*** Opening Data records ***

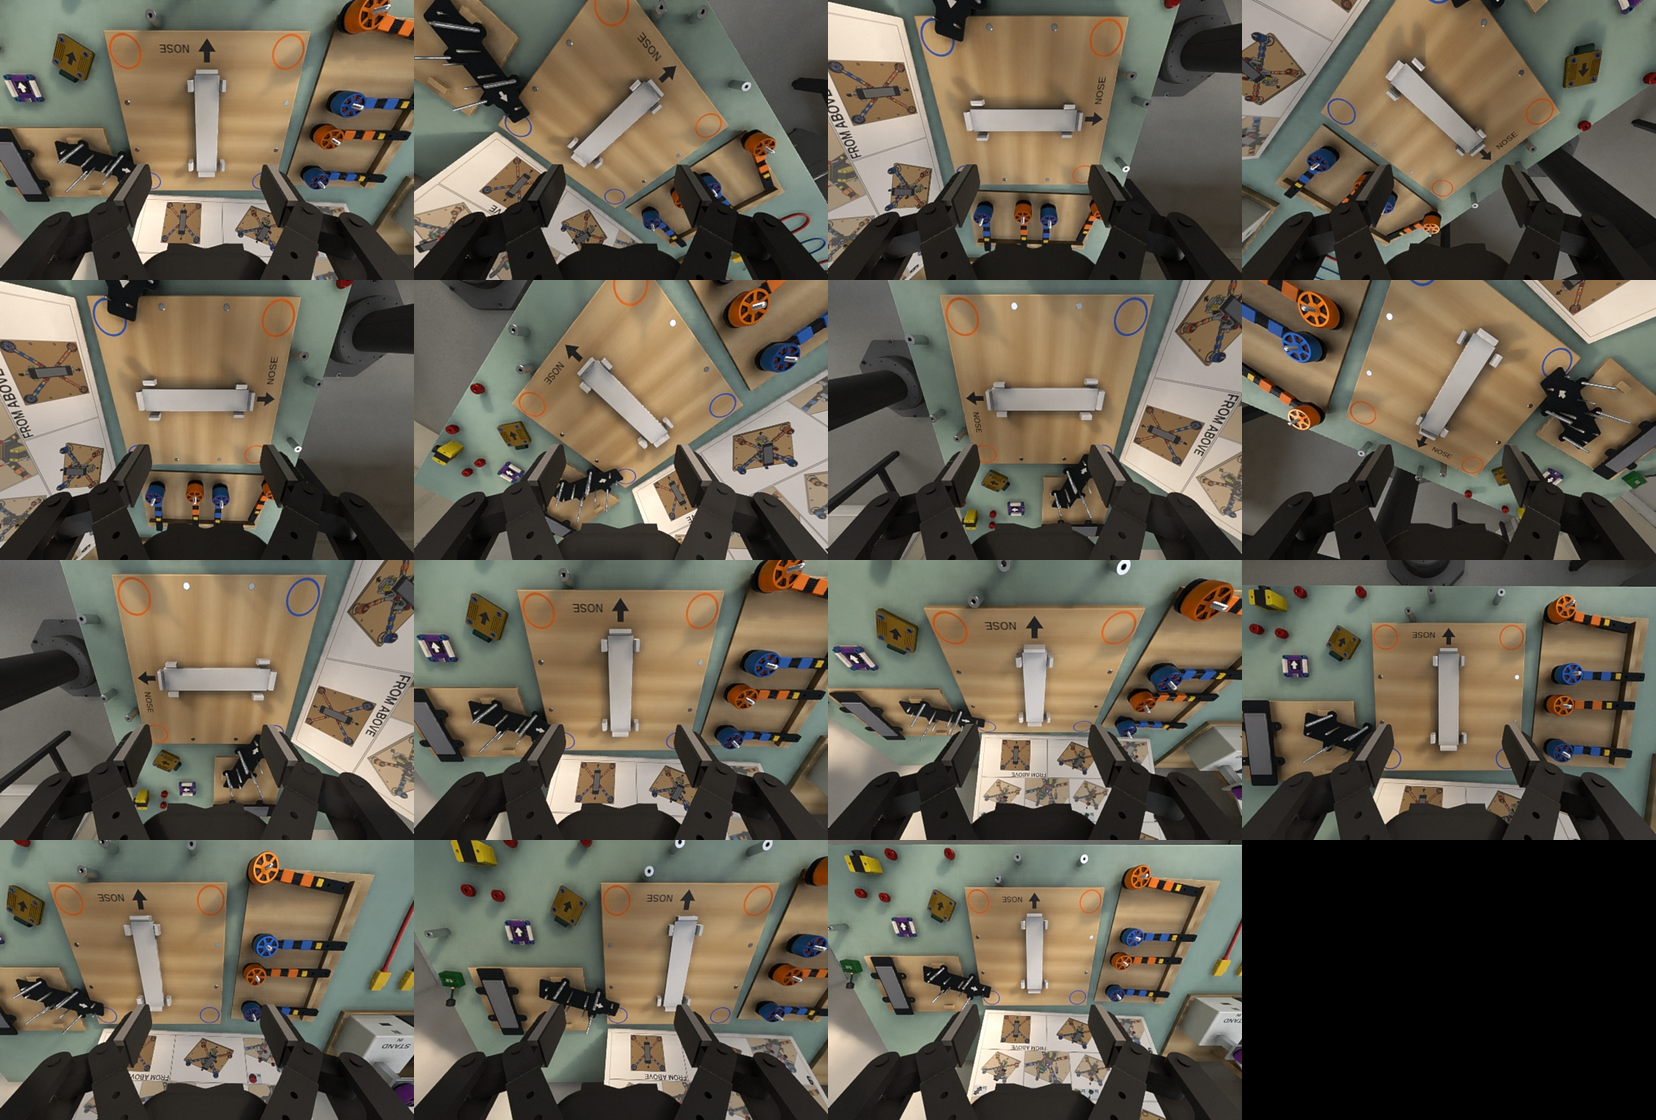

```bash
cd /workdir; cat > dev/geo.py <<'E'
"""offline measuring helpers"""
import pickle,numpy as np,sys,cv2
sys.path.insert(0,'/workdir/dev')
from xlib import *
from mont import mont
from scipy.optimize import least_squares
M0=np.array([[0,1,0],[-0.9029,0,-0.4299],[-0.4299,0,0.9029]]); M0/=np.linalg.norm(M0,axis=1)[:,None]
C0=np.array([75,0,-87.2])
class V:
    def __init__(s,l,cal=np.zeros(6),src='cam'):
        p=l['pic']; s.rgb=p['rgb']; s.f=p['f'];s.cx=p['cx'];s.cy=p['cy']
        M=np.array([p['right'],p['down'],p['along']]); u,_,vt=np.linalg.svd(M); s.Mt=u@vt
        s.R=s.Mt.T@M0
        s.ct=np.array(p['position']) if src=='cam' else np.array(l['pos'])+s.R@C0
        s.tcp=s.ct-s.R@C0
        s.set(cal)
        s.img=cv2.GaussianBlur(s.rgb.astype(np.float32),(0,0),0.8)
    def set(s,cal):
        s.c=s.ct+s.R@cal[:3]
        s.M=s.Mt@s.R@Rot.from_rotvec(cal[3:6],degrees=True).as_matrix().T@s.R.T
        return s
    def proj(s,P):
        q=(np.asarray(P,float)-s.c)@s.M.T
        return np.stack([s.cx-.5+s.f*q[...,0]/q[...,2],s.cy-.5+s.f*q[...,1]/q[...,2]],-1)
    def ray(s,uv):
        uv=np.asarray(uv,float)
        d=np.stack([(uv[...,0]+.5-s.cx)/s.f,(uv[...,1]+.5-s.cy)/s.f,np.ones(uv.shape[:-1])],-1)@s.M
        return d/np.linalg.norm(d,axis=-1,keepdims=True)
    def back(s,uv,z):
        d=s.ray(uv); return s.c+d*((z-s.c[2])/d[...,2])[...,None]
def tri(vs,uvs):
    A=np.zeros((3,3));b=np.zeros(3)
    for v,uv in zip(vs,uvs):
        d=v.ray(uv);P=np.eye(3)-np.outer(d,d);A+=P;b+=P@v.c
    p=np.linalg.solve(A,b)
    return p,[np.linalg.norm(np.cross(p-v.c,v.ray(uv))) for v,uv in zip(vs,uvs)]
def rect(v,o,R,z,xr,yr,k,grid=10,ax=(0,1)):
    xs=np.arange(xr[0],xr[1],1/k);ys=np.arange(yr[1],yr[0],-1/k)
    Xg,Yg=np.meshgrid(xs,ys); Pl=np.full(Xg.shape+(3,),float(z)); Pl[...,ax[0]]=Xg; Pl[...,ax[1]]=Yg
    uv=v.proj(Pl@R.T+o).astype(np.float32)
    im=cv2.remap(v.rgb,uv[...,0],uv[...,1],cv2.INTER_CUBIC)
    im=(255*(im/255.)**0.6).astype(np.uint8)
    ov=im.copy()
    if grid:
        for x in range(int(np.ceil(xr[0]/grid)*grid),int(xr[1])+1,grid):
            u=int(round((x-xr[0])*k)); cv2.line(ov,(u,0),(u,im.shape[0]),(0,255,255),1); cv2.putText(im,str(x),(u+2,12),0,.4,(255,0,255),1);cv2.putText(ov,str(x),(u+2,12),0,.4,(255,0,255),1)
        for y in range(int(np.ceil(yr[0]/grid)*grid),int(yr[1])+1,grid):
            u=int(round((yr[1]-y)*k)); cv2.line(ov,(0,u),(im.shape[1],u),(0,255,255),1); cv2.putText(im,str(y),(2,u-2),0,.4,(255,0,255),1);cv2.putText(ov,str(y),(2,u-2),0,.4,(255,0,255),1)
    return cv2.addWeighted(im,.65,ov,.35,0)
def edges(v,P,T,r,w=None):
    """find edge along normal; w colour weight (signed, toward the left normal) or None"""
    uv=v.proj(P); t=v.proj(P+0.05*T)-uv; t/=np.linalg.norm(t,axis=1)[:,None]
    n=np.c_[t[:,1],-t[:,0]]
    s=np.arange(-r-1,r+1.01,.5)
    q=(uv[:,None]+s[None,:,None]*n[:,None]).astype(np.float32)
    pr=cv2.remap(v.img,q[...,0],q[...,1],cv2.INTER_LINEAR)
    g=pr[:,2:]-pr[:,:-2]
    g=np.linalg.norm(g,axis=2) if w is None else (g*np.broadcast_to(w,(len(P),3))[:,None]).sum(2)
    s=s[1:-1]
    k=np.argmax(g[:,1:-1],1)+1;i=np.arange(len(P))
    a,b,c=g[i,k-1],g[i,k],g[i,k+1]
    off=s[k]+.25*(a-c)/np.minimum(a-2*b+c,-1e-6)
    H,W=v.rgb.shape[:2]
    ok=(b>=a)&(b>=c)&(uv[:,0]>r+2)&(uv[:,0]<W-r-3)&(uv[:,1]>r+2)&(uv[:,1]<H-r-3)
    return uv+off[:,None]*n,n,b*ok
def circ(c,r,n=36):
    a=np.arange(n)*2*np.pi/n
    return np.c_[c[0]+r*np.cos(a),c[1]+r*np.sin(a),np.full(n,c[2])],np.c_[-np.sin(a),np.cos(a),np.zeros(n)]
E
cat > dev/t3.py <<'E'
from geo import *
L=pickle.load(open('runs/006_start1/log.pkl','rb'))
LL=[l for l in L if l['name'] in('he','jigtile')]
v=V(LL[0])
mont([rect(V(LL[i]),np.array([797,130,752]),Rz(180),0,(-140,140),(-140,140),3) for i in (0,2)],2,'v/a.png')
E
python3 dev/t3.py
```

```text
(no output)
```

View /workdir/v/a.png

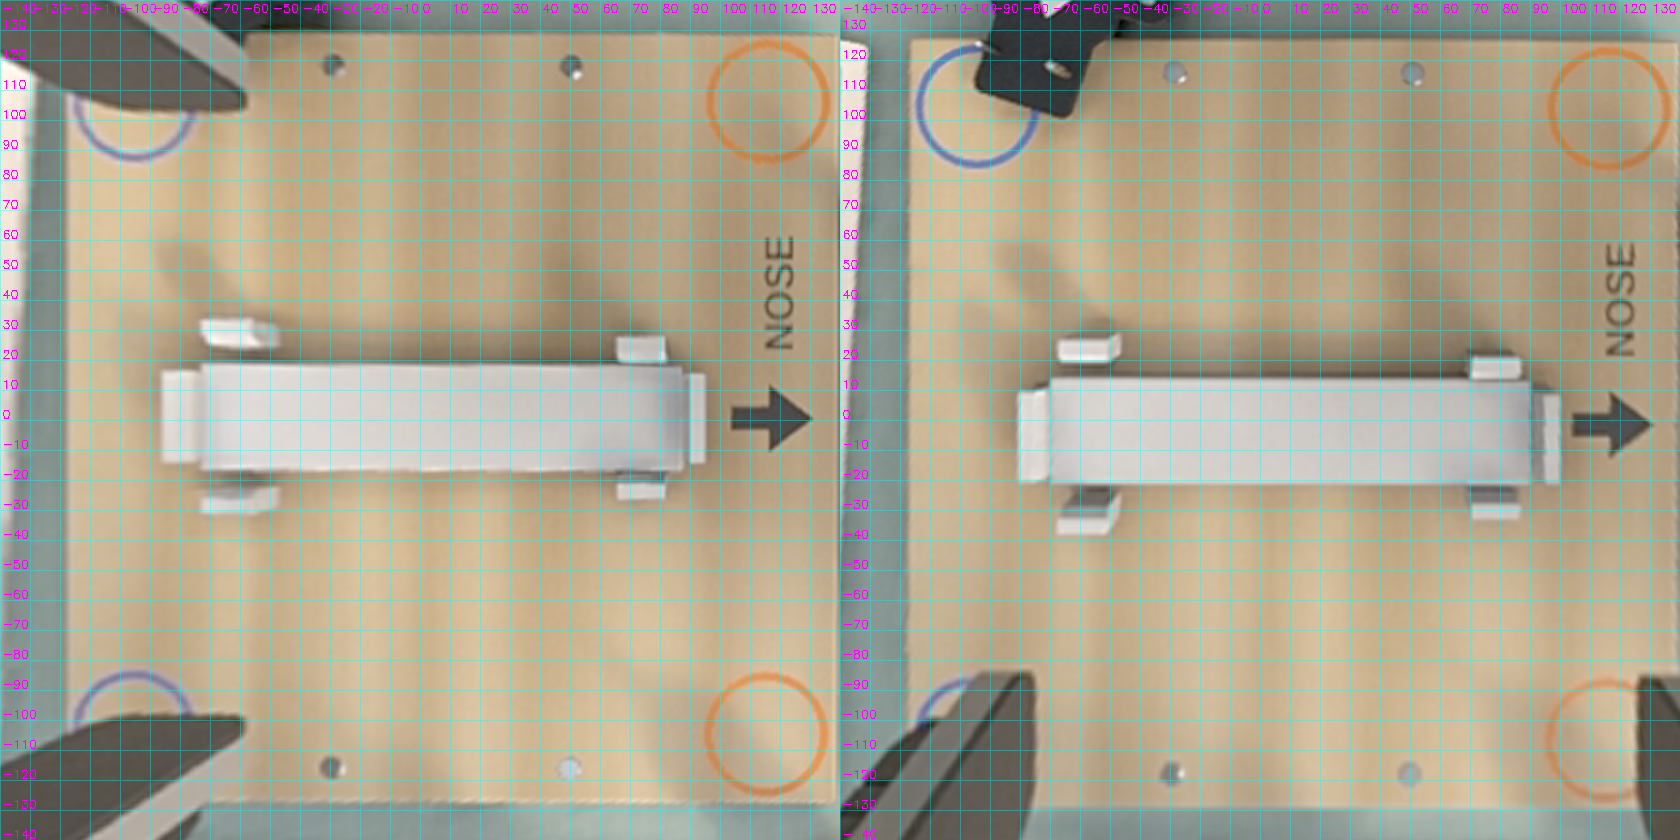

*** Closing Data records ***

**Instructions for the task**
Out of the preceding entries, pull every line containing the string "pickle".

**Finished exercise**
import pickle,numpy as np,sys,cv2
L=pickle.load(open('runs/006_start1/log.pkl','rb'))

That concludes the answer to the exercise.